An attack that took place the day before when the home of Dafna Meir in Otniel south of Hebron was breached, saw the  young attacker stab the mother of six children to death, in the presence of her eldest daughter. That attacker fled, but was arrested a day later. The result of those attacks is heightened concern, of course, but also banishment of all Palestinian workers from the Gush Etzion settlement block.

There are 25,000 Palestinians for whom Israel has issued work permits for the settlements. They are construction workers or light industry workers. They are now deprived of paid employment in an area where unemployment is high and the job market tight, leaving Palestinians frustrated and discontent.
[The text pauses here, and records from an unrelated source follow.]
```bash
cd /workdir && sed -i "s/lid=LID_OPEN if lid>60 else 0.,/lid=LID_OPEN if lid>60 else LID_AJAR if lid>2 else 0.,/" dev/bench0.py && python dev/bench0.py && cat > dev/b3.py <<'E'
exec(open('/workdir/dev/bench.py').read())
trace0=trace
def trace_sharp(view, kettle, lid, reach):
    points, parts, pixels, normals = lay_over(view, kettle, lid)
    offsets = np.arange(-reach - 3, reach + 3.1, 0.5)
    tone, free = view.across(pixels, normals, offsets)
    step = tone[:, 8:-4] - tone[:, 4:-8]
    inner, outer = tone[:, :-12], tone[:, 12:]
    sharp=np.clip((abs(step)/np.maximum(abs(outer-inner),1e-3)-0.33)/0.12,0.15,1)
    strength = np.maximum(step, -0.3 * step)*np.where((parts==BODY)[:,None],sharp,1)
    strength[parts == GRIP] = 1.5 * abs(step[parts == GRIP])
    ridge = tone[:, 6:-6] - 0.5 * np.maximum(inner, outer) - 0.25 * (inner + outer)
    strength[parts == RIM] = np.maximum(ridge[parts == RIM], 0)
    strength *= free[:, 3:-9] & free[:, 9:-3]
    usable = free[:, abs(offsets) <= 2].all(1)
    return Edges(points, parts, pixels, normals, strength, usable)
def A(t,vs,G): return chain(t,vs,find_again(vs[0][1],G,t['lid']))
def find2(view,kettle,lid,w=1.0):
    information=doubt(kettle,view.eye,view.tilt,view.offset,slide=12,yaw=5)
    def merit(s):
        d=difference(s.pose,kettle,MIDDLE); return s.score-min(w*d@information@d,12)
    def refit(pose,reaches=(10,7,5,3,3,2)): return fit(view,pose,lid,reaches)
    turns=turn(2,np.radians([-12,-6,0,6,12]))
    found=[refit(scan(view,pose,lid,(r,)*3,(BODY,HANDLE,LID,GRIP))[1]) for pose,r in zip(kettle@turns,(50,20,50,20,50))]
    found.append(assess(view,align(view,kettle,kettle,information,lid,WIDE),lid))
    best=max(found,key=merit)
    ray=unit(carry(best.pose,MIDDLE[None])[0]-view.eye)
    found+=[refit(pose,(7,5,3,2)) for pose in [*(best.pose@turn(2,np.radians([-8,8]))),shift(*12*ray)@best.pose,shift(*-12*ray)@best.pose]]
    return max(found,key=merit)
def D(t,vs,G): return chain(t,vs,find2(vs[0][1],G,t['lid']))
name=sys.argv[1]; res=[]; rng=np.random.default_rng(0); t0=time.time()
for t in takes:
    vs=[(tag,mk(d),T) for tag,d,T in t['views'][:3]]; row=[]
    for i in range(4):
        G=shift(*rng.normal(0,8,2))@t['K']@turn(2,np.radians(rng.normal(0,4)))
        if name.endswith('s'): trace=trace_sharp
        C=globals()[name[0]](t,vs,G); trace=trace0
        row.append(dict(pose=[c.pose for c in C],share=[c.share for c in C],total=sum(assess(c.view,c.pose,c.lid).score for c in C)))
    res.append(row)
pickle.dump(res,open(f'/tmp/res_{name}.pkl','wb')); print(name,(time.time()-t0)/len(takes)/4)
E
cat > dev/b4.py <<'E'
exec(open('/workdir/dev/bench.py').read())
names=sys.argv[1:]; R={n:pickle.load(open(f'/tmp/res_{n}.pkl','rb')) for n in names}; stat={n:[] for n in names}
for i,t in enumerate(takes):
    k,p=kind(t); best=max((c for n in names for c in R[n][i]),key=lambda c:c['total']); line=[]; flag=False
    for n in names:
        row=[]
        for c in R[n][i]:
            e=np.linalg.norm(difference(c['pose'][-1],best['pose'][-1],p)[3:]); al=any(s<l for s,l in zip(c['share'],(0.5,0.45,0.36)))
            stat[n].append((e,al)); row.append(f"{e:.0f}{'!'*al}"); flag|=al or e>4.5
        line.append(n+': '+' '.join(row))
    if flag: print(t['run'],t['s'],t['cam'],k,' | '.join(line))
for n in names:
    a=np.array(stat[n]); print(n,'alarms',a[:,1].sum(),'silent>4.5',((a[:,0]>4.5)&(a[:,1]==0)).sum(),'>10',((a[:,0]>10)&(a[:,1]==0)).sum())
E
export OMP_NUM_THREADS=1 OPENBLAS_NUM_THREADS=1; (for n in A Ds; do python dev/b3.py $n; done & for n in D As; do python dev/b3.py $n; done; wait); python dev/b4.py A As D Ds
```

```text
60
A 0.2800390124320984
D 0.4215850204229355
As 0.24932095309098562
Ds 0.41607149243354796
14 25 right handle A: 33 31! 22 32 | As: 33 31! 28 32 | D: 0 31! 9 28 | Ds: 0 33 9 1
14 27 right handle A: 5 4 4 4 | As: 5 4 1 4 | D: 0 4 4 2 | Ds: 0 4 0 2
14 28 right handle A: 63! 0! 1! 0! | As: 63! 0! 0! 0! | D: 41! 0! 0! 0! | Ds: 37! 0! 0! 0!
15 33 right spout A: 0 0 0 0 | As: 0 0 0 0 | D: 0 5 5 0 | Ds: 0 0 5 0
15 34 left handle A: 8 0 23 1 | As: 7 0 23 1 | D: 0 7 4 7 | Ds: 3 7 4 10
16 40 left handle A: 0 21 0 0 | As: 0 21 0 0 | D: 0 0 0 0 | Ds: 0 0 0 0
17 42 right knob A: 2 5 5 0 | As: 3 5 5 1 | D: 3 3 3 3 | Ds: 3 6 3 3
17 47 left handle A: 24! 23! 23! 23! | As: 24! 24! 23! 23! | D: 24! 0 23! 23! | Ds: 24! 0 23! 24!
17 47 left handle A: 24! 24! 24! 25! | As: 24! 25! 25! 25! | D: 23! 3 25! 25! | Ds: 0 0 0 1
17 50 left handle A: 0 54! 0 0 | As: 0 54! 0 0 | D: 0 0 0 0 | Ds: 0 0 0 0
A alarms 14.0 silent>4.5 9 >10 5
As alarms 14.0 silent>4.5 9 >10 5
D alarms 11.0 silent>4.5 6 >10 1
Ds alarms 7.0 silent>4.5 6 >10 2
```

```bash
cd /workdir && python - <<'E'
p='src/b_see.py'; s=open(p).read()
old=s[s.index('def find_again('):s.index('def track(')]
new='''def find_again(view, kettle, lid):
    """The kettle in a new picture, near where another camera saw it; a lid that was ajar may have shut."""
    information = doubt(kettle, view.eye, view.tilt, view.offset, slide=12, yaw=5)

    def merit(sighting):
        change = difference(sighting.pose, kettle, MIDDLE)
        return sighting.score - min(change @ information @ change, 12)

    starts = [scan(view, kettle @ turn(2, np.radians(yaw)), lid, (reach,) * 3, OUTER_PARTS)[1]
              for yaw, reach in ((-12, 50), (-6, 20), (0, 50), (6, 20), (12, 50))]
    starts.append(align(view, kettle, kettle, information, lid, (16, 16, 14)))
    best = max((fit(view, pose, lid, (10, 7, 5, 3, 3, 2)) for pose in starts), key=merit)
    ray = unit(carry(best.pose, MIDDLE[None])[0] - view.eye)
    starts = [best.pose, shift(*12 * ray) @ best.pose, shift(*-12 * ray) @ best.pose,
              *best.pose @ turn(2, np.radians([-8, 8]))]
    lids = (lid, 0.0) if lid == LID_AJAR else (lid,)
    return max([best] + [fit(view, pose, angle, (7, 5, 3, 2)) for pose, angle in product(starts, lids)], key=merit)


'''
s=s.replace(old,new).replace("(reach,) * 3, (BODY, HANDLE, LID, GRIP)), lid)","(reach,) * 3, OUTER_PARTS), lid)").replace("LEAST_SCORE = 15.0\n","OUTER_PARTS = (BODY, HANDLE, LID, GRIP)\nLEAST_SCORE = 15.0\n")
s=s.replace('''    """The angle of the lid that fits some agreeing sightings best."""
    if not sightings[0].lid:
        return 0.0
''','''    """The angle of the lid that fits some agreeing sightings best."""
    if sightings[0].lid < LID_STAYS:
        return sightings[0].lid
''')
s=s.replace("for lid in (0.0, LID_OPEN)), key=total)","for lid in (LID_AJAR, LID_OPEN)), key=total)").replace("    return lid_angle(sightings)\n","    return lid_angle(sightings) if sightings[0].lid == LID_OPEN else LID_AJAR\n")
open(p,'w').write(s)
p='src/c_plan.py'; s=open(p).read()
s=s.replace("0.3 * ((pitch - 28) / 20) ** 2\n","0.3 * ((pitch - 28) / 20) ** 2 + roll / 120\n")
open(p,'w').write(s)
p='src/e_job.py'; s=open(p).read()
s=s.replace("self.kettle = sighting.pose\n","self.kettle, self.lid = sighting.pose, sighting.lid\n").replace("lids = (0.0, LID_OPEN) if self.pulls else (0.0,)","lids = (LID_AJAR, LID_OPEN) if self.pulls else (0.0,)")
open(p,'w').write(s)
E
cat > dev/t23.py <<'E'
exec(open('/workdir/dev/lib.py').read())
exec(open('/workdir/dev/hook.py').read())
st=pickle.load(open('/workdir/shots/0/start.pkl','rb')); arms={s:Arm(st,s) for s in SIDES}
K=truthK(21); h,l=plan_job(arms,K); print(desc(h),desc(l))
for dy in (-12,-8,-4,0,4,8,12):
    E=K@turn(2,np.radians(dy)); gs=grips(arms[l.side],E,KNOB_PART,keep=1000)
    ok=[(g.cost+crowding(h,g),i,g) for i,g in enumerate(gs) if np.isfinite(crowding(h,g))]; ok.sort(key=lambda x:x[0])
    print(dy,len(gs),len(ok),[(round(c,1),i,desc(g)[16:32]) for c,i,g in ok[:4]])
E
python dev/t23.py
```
The question is, how is it even remotely possible to relax Israel's military occupation of the West Bank while its residents pose a violent threat to Israelis?

The deliberate and ongoing efforts of the Palestinian Authority to foment unrest and violent reprisals in response to manufactured insults and plots to rob Palestinians of their heritage sites has resulted in four months of incendiary violence and the deaths of both Israeli civilians and their Arab attackers, along with others engaged in violent protests against Israeli occupation. The Palestinian Authority has done little to produce a working civilian infrastructure or advance peace, preferring to engage its people in "resistance".

The woman whose uneasy letter had been sent to her community bulletin is dead, her six children deprived of their mother's presence, a Palestinian teenager under arrest for her murder, and nothing will have been solved to find a way out of the dilemma of distrust and violence, hatred and murder. The West Bank settlements resulted from Palestinian authorities refusing time and again to commit to peace with Israel in exchange for a state of their own.

The original refusal took place in 1948 and it has been repeated time and again. The entire territory in question was once part of ancient Israel. Orthodox Jews consider that territory theirs by heritage, and since Palestinians have not agreed to partition it and to take their portion formally, they feel justified in settling it as their ancestors had done. If there is a solution to the intractable problem of two disparate ethnic and religious peoples finding common ground on a trajectory to peace, it has not yet surfaced.